Profile
Blog
Photos
Videos
My first forray into Indian purchasing and haggling ended in disaster, I'm too english and reserved for all this cheeky bartering malarkey. I wanted to buy some silk paintings of elephants and the Hindu god Ganesh; as I'm trying to drive the price down hard, the bloke starts giving me this sob story about his kids with no fingers due to all the intricate painting, and his daughters wedding which is very expense, and he's struggling to get all the money together. Needless to say - I get ripped off!! But this is by indian standards don''t forget, so that means I paid about #4 over the odds - not exactly breaking the bank is it?
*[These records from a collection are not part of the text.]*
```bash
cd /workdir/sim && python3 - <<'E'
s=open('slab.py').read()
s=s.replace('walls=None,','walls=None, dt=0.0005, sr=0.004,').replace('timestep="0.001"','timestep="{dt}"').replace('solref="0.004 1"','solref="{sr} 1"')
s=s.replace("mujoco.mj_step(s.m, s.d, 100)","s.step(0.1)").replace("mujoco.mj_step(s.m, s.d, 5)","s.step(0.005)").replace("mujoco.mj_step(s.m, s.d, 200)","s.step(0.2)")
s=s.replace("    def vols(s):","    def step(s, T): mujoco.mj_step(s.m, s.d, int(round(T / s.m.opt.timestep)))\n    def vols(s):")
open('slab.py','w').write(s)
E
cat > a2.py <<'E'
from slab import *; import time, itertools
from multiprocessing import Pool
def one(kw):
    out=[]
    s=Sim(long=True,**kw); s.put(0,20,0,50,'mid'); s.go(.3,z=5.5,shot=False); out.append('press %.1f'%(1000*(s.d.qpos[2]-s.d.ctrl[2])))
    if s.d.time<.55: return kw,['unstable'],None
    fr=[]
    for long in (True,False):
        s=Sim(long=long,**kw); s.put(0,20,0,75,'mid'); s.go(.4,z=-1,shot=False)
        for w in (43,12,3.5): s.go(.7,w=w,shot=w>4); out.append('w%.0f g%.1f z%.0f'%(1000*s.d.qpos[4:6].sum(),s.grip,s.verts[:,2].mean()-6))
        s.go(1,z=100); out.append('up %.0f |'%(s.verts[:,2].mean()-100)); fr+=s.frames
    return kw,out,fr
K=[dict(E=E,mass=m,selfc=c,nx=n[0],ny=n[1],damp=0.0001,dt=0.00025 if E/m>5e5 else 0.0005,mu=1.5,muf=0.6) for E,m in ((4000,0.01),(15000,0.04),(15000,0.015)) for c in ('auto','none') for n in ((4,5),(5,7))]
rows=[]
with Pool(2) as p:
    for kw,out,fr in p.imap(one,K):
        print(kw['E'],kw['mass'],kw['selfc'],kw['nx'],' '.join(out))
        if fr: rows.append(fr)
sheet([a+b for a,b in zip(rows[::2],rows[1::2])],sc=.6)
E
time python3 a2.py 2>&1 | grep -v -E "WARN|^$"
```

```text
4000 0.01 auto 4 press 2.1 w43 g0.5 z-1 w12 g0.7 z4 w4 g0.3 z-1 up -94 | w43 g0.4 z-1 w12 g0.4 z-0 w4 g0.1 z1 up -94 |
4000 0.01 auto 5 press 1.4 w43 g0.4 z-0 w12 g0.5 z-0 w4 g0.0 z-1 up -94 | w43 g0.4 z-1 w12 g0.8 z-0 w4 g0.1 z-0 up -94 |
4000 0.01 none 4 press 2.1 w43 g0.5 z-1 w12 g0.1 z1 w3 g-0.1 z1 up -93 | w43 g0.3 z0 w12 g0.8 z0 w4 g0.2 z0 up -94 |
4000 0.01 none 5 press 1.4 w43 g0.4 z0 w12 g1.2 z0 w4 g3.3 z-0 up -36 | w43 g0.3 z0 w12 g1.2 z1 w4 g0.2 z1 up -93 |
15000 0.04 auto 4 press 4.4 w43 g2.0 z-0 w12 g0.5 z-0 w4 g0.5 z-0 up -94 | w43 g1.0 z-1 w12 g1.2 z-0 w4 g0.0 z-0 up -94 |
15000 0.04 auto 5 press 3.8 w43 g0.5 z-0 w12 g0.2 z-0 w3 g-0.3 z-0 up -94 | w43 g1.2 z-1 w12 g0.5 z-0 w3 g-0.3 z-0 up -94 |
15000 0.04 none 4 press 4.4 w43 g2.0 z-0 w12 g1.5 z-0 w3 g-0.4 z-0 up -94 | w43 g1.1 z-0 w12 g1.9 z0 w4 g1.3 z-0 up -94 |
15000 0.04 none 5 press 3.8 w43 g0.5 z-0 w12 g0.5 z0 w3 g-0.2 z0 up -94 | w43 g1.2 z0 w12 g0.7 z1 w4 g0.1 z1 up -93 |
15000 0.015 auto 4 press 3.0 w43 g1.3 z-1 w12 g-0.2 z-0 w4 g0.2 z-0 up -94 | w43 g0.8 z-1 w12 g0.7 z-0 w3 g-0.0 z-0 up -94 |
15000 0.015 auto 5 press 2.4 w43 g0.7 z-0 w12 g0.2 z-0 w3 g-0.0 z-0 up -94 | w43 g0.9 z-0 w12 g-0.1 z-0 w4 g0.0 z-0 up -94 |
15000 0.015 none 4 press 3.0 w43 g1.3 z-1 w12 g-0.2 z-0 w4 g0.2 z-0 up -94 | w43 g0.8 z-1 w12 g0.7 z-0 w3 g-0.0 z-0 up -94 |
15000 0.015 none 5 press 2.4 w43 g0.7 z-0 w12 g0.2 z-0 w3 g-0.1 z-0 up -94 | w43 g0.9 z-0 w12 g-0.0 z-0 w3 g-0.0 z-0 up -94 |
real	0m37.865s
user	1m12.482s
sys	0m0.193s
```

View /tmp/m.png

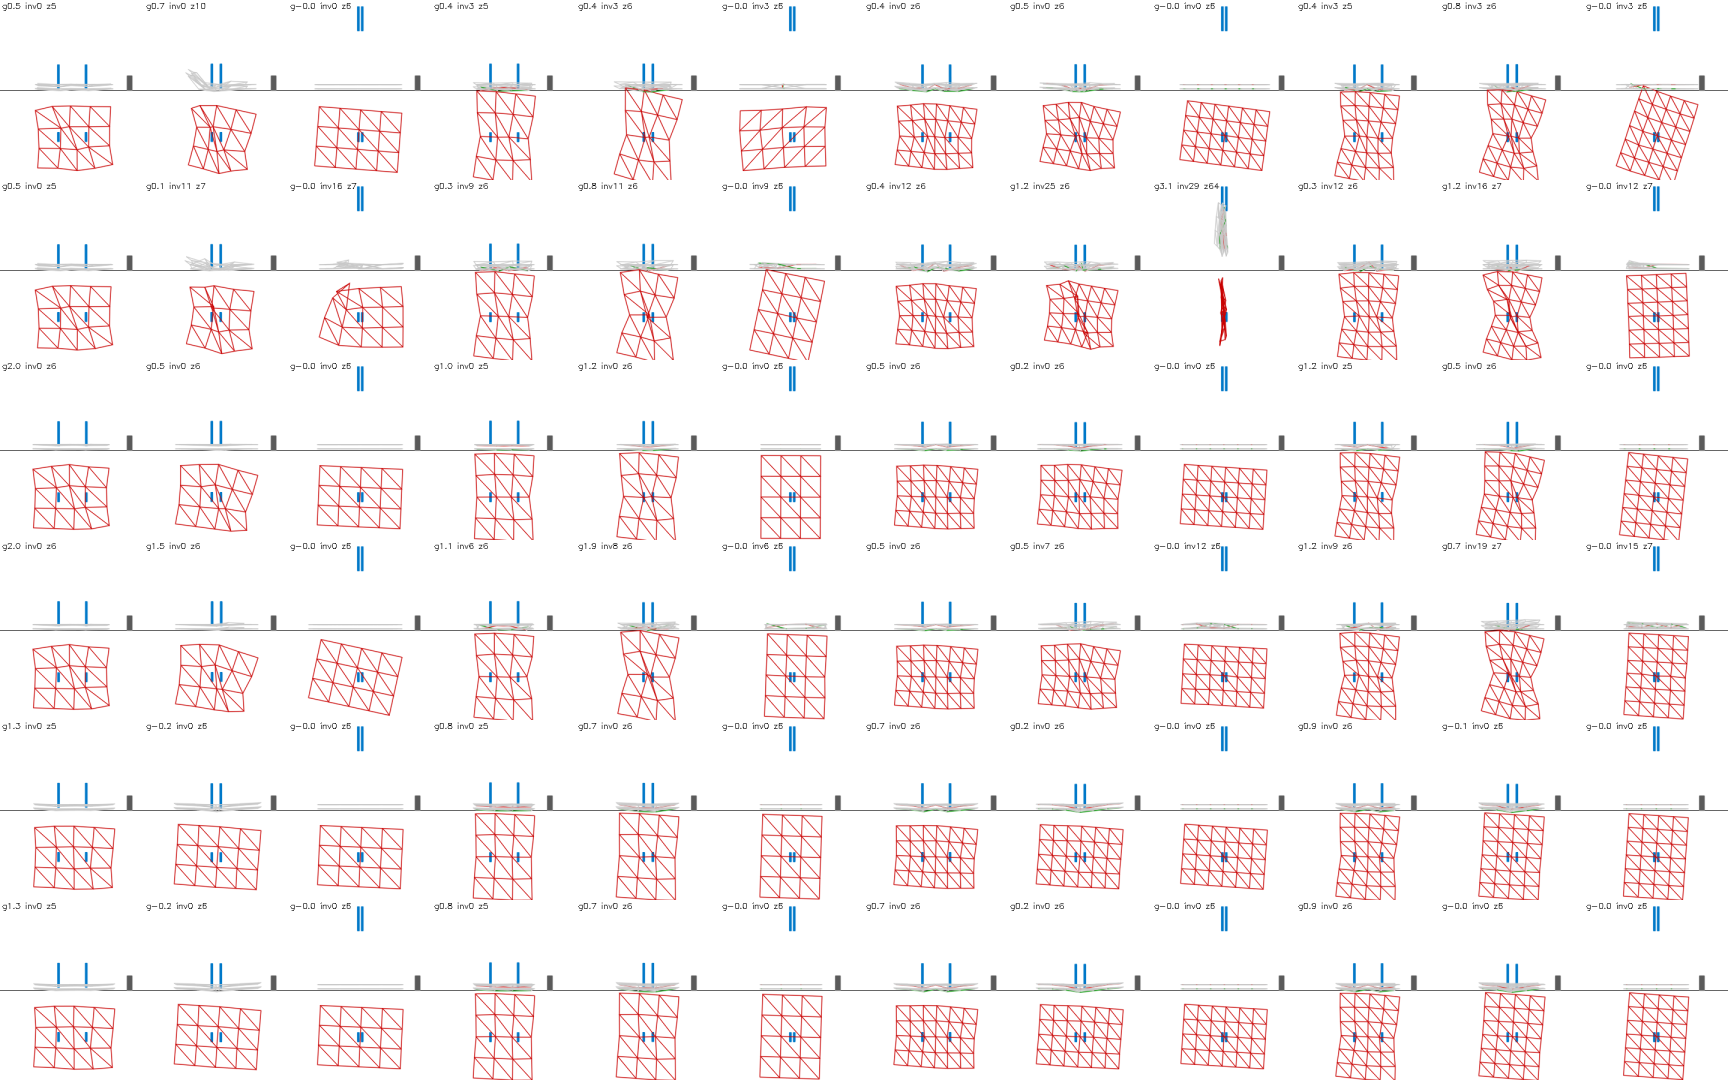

Another feisty tuk tuk journey sees the group transferred onto the local bus, which we tried to patch repair with various plasters and band aids, but that rickety old sharabang was beyond help I'm afraid. So complete with broken spring, and dangerously protruding metal we begin our really pleasant, unbumpy, undusty, unsmelly local bus ride - Joy! Unsurprisingly, halfway through the bus develops a puncture, so we have an impromptu stop at some random village, while the driver struggles to fit the spare, surrounded by a crowd of nosey spectators. As usual we are mobbed by beggars and kids wanting either money or sweets or both.
Top tip: never offer one sweet to a group of dirt besmirched street kids - one of the girls on the trip threw one out to screeching pack as we stopped at some lights, and all hell broke loose, it was fisticuffs at amber, and tears at green, as a young boy copped for a shiner in the not so sugar coated fracas.
When our current mob of kids realised they wouldn't be getting anything, they moved onto the much more amusing pastime of stone the white tourist. A shower of stones rained in at us as we rushed to close our tiny bus windows, suffocation is preferable to stoning any day.
Unfortunately as we had already been on the road for two hours, and despite my best efforts, I could no longer control my slack bladder, and Javed our guide was forced to persuade a local family to allow me to use their outside box - squatty lav, situated at the side of the road - as you can imagine, NICE! But I won't go into detail - tmi I feel.